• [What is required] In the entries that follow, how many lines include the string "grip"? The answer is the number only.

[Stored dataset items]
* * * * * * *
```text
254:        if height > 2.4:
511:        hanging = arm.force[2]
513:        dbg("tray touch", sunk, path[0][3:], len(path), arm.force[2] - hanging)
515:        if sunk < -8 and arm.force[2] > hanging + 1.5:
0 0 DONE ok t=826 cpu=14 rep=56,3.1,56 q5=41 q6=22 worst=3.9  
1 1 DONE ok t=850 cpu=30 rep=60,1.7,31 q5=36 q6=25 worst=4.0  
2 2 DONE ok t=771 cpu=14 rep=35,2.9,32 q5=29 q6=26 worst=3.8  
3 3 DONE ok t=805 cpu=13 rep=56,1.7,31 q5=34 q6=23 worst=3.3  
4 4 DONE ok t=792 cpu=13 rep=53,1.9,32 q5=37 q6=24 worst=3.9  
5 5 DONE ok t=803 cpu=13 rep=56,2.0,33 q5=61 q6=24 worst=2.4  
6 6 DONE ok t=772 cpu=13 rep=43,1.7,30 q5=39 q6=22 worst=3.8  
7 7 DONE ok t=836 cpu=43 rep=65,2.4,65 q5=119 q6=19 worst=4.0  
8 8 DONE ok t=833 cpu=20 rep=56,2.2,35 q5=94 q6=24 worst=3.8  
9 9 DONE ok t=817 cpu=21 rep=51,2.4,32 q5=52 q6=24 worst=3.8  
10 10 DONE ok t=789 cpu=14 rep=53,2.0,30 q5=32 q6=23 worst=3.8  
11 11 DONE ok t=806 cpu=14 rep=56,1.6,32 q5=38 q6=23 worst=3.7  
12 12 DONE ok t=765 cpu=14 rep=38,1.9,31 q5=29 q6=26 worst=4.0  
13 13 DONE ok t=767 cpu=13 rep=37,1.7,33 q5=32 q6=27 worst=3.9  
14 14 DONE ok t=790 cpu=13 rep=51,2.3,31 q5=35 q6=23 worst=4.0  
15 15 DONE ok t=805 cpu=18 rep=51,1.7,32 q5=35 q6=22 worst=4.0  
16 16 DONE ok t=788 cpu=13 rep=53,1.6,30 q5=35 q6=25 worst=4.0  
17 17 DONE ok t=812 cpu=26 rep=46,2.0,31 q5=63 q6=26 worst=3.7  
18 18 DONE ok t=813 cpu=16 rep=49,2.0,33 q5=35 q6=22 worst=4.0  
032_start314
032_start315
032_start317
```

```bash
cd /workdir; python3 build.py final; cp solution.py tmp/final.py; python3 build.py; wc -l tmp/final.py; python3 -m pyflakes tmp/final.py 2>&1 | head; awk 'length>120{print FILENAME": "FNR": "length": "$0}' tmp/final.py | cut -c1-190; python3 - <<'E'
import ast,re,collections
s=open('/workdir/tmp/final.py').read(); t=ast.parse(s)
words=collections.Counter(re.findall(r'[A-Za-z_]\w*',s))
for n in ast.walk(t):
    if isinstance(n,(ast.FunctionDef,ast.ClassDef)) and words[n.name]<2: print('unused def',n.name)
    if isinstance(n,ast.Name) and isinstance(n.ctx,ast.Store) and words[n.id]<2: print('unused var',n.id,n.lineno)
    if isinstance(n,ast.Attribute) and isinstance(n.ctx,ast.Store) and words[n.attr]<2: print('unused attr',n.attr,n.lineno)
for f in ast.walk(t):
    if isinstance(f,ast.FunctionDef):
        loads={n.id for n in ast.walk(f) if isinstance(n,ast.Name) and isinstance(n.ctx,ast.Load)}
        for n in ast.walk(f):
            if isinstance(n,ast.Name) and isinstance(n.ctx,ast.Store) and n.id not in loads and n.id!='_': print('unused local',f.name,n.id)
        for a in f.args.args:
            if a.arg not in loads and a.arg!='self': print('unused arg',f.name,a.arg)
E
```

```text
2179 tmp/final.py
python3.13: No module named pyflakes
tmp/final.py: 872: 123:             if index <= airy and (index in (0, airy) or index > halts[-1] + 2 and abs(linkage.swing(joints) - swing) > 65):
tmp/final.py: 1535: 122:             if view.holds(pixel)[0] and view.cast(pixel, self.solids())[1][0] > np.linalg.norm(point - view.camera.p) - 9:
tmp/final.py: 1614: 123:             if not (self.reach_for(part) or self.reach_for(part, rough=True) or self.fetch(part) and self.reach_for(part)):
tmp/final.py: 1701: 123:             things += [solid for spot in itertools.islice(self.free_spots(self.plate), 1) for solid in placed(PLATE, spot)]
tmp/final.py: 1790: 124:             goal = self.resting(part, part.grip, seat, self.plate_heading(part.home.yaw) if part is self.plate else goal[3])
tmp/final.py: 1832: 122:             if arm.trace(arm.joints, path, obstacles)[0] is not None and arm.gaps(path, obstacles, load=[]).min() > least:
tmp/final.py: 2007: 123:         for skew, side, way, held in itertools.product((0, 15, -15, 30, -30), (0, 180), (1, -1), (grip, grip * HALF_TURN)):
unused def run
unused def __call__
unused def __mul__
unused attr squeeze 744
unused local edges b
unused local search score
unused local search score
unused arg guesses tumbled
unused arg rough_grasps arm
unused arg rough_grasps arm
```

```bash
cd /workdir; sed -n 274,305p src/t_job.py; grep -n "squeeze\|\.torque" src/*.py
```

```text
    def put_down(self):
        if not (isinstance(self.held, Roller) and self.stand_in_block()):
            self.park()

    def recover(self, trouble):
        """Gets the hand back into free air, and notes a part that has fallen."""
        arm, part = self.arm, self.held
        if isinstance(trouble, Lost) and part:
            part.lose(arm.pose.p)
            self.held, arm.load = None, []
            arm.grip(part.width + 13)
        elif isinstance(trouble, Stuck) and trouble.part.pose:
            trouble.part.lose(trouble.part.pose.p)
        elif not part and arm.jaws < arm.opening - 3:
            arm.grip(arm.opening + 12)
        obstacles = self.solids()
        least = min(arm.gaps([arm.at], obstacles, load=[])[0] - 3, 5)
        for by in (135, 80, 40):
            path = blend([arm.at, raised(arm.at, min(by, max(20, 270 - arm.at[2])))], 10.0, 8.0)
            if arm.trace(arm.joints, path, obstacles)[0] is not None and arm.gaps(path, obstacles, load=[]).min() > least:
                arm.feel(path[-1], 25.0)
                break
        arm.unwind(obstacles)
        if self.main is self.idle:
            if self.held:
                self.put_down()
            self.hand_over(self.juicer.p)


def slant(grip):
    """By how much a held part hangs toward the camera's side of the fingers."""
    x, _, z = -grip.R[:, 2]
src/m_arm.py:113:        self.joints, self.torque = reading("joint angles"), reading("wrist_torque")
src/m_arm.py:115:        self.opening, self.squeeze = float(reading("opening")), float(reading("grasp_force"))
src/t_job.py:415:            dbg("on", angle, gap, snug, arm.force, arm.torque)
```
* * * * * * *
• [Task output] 6